Background: The Autotransporter pathway, ubiquitous in Gram-negative bacteria, allows the efficient secretion of large passenger proteins via a relatively simple mechanism. Capitalizing on its crystal structure, we have engineered the Escherichia coli autotransporter Hemoglobin protease (Hbp) into a versatile platform for secretion and surface display of multiple heterologous proteins in one carrier molecule. Results: As proof-of-concept, we demonstrate efficient secretion and high-density display of the sizeable Mycobacterium tuberculosis antigens ESAT6, Ag85B and Rv2660c in E. coli simultaneously. Furthermore, we show stable multivalent display of these antigens in an attenuated Salmonella Typhimurium strain upon chromosomal integration.
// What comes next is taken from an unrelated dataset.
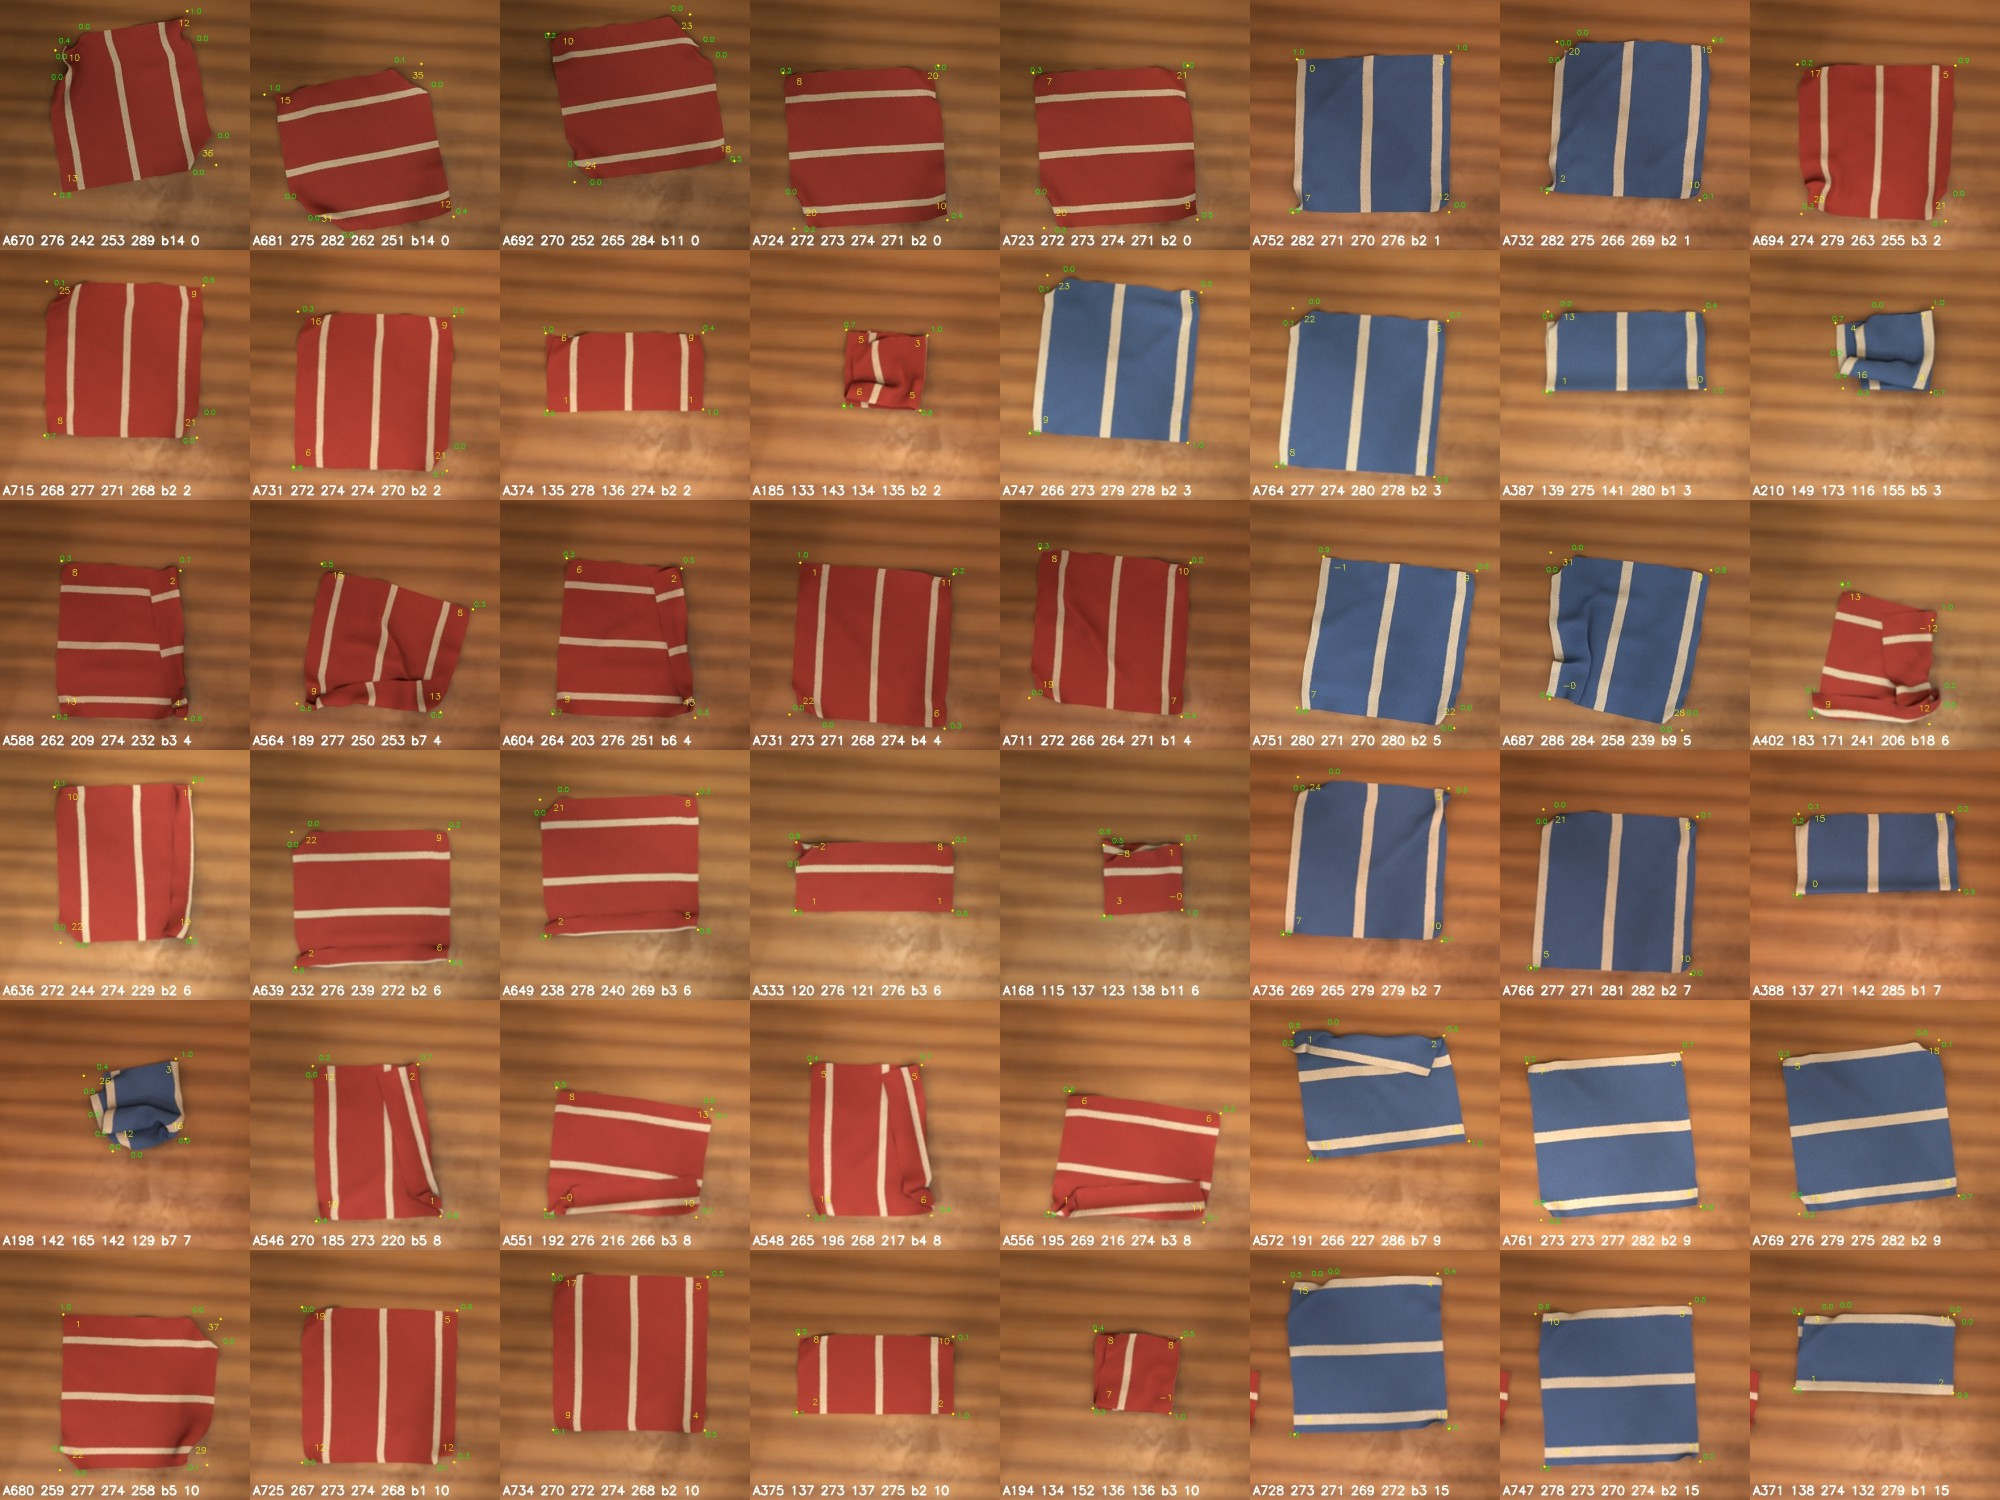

To emphasize the versatility of the Hbp platform, we also demonstrate efficient expression of multiple sizeable antigenic fragments from Chlamydia trachomatis and the influenza A virus at the Salmonella cell surface. Conclusions: The successful efficient cell surface display of multiple antigens from various pathogenic organisms highlights the potential of Hbp as a universal platform for the development of multivalent recombinant bacterial vector vaccines.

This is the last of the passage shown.